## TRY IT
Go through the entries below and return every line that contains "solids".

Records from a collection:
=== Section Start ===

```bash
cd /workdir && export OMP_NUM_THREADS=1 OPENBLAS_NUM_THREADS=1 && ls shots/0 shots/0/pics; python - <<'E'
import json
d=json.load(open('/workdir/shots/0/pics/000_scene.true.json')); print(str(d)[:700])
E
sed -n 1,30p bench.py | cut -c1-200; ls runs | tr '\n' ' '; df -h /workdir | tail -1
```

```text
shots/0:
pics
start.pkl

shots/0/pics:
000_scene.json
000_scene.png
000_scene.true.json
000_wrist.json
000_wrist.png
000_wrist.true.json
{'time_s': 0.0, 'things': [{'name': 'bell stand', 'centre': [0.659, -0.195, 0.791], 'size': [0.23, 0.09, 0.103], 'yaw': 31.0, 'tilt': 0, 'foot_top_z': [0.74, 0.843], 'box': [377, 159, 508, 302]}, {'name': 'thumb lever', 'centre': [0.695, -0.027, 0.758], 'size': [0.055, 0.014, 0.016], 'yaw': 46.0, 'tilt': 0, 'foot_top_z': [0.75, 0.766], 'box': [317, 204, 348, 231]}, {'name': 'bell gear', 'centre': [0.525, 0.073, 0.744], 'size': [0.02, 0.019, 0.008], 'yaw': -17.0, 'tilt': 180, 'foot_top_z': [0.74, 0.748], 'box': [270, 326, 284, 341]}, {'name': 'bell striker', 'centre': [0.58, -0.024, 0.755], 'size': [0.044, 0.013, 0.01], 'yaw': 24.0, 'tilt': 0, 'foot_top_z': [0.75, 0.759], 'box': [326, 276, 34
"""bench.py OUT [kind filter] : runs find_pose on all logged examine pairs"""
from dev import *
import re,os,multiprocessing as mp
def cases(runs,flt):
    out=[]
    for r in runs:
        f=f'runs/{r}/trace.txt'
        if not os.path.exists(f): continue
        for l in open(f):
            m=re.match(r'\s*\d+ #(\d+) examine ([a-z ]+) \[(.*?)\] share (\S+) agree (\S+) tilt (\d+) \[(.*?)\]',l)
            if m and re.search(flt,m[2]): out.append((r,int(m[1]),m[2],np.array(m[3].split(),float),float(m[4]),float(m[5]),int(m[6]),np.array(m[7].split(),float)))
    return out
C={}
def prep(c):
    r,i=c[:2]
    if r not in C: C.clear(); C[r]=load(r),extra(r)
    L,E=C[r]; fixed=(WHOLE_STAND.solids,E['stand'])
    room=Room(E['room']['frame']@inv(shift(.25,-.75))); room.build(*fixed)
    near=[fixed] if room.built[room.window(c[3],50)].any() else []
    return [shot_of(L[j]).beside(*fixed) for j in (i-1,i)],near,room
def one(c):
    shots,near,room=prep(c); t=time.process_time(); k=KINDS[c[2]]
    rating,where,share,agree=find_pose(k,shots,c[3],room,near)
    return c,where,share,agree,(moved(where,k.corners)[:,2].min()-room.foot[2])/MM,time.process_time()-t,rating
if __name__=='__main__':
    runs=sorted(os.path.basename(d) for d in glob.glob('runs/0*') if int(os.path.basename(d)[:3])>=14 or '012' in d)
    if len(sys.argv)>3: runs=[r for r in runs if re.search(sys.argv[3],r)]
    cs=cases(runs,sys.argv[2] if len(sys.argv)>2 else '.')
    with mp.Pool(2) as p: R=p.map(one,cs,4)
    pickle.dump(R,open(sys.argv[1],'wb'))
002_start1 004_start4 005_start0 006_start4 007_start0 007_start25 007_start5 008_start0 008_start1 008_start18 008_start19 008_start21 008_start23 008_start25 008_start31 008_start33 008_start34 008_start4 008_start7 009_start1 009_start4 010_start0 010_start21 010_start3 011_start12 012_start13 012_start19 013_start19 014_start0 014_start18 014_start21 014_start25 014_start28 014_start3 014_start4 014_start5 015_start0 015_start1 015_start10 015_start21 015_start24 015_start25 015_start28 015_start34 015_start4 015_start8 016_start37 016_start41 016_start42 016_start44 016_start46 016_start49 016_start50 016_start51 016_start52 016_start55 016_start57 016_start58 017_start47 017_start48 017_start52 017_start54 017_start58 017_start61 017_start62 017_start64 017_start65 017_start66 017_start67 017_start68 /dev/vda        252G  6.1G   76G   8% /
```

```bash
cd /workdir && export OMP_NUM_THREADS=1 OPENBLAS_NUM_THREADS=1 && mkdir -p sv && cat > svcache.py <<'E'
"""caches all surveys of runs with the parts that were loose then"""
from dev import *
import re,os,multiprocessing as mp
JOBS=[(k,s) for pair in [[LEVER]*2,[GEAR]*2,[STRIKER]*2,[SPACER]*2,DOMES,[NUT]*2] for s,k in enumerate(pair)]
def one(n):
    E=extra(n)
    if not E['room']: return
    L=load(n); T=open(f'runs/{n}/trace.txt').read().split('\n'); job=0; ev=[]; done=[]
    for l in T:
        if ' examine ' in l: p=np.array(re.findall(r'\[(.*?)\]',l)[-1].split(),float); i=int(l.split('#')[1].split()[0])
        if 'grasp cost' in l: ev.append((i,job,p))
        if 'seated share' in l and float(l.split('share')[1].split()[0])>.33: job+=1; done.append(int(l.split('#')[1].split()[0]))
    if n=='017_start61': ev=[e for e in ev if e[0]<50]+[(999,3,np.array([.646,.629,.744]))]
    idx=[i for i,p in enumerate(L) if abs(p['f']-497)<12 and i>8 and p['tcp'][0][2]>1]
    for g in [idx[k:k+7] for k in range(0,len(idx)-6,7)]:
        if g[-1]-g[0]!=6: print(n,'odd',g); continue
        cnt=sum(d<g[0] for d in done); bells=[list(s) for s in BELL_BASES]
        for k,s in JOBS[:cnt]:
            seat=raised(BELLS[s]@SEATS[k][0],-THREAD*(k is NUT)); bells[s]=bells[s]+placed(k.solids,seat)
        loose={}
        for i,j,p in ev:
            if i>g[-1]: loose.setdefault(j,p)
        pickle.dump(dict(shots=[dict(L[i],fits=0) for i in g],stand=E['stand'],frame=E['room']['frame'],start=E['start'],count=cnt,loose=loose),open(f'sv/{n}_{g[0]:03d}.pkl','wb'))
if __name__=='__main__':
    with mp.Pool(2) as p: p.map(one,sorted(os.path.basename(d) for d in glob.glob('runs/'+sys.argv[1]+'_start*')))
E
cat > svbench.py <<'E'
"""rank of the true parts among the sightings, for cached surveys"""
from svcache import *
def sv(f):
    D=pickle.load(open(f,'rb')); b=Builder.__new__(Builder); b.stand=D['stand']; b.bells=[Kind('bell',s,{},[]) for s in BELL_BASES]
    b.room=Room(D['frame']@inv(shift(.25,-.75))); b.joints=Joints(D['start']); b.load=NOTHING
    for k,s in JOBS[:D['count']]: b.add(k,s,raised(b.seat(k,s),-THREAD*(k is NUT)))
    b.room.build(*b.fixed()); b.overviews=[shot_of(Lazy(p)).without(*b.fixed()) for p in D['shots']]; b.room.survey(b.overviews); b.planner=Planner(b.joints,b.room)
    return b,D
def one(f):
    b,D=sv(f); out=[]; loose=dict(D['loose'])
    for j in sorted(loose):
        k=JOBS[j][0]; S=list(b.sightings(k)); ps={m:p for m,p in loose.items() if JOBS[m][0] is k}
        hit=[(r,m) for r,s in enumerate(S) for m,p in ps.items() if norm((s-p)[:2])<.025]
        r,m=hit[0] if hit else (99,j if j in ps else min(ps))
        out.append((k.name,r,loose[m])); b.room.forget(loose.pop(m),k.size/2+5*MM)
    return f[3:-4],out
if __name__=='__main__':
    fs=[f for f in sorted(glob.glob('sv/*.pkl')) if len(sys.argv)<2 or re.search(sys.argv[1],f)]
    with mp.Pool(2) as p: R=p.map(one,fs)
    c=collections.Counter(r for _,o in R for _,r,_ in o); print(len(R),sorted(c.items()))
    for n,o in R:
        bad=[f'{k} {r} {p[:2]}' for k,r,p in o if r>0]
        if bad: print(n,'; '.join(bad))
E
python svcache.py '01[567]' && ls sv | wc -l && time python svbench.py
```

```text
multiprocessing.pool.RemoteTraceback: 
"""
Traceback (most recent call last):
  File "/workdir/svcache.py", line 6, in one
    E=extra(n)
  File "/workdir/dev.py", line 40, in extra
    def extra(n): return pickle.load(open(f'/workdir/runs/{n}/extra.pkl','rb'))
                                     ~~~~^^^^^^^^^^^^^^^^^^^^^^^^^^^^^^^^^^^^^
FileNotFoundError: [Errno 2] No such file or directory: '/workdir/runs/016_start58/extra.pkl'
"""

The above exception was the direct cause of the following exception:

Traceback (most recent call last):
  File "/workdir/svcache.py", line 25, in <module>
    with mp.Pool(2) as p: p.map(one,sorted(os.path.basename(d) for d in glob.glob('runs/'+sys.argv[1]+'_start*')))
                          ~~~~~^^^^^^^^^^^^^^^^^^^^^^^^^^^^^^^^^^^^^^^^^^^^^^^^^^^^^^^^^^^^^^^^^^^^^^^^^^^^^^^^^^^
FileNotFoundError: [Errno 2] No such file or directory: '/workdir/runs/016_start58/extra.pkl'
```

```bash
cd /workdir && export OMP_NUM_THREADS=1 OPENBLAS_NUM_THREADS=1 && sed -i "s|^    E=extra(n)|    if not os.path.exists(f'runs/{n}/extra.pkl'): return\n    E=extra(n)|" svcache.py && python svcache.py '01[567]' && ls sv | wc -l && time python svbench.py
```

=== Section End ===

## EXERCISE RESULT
    L,E=C[r]; fixed=(WHOLE_STAND.solids,E['stand'])
            seat=raised(BELLS[s]@SEATS[k][0],-THREAD*(k is NUT)); bells[s]=bells[s]+placed(k.solids,seat)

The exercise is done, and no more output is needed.